島村さん:妊娠中は順調で、ちょっと小さいということと、逆子がなかなか治らないということ以外は心配ごとがなくて。障がいがあるかもしれないとは1ミリも考えていませんでした。逆子だったので予定帝王切開で出産するはずだったのですが、予定日の2週間前に破水して緊急帝王切開になったんです。産まれてきた夏斗は1766グラムで、思ったよりも小さかったので少し不安にはなったものの、NICU(新生児集中治療室)に入院したあとは退院まで予期せぬことは起きなかったので、大丈夫だろうと安心していました。
ただ、首がすわって寝返りをしたあと、おすわりができなかったり喃語が出なかったり、乳幼児健診のたびに少しずつ発達が遅れていっているように妻は感じていたみたいで。いろいろと調べるたびに「きっと何かあるんだろうなと思うと、不安がどんどん大きくなる」と言っていました。逆にぼくはずっとポジティブで「大丈夫でしょ。小さく産まれたんだから、ちょっと遅れるのは当たり前でしょ。きっと追いつくよ」という気持ちを最後の最後まで持ち続けていました。

──診断を受けるまでの経緯についても聞かせていただけますか?
島村さん:ぼく自身が「これは何かあるかも」と感じ始めたのは、けいれんが起きるようになった1歳半ごろからです。搬送先の病院で「小さい子に熱性けいれんが起きることは、レアなことではない」と聞いてはいたのですが、その後、毎日のようにピクつきが起きるようになって。数秒で落ち着くこともあれば、ちょっとこれは長くないか?と思うようなけいれんも続きました。
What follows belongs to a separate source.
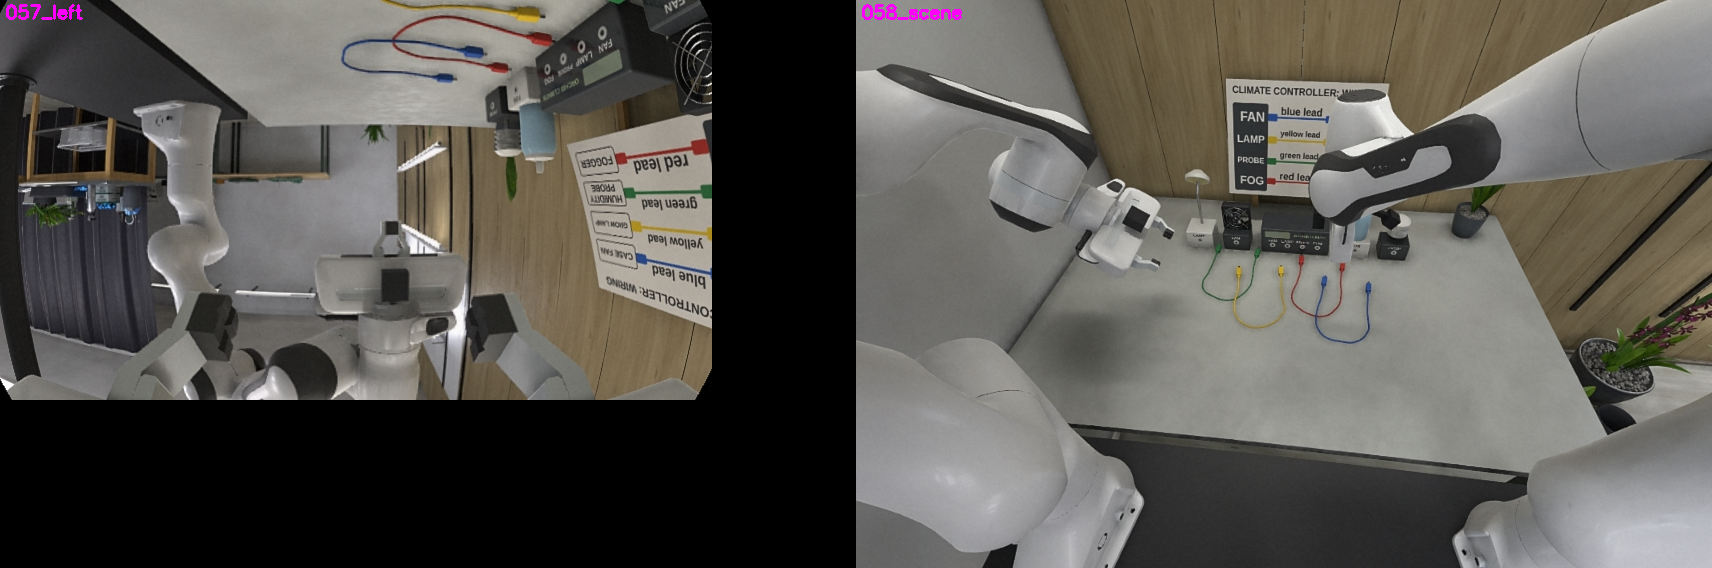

忘れられないのが、2歳3か月のときのことです。家族で旅行に行くことになり、空港へのアクセスがいい妻の実家に泊まっていたら、出発前日の朝に夏斗がものすごいけいれんを起こして。これまでの経験から「短い時間の左右対称のけいれんは大丈夫なこともあるけど、左右非対称の場合はやばい」というなんとなくの知識があったのですが、そのときのけいれんが左右非対称で。医療関係者だった妻のお母さんがすぐに気道確保をしてくれて救急搬送になったのですが、白目をむいてだんだん呼吸が浅くなっていく様子がすごく怖かったんです。いつもポジティブで「大丈夫、大丈夫!」と言ってきたぼくが、妻に「大丈夫だよね?」と聞かれても無言になってしまうくらい、いつもニコニコしている夏斗がもう戻ってこないんじゃないかと思うくらい、大きな不安に襲われました。
そのけいれんで入院した際に、医師から染色体検査を勧められて受けた結果、アンジェルマン症候群という診断がつきました。
──診断がついたときは、どのような心境でしたか?
島村さん:ただ発達がゆっくりなだけで健常だといいなと思っていた反面、夏斗が大きくなるにつれて、何かあるだろうとも感じてはいたので、そのタイミングでショックを受けることはありませんでした。妻も「きっと障がいがあるんだろうなと考えていたから、検査のたびに経過観察でモヤモヤが続くよりも診断がついたほうがいいと思っていた」と言っていました。実は、検査を受けたときは妻が2人目を妊娠していて、出産予定日の約1か月前だったんです。アンジェルマン症候群の種類によっては遺伝する可能性があるということをそのときに初めて知り、知識がないうえに心の準備もできていなかったので、とても大きな恐怖に襲われました。不安を抱えるなか検査の結果を聞いたところ、娘には遺伝しない「欠失型」というタイプだとわかりました。
夏斗は赤ちゃんのころからとにかくよく笑うし、水が大好きで、お風呂やプール、海などでは手を羽ばたかせて喜んでいたんです。診断がついたときに渡された、アンジェルマン症候群の主な特徴が書かれた用紙を見ると「キラキラしたものが好き」「水に魅了される」「手をバタバタさせて喜ぶ」「ちょっとしたことでもよく笑う」などと書かれていて。それを見た瞬間「これ、めちゃくちゃ夏斗じゃん!」と妻と顔を見合わせました。
もちろん、発語がなかったり重度の身体障がいと知的障がいを抱えていたりもするのですが、ひとつよかったことは、多幸感があるということです。障がいと聞くと重たい印象になりがちですが「人よりも幸せを感じやすいってめちゃくちゃ素敵じゃん!ずっと笑っていて多幸感があるなんて、ある意味めちゃくちゃいい障がいじゃん!」と、診断名や特徴を知ることでポジティブに捉えられました。
あとは、毎日のように続いていたけいれんがアンジェルマン症候群に起因するとわかったことで、薬を処方してもらえるようになって。ピクつきが落ち着くようになったのも、よかったですね。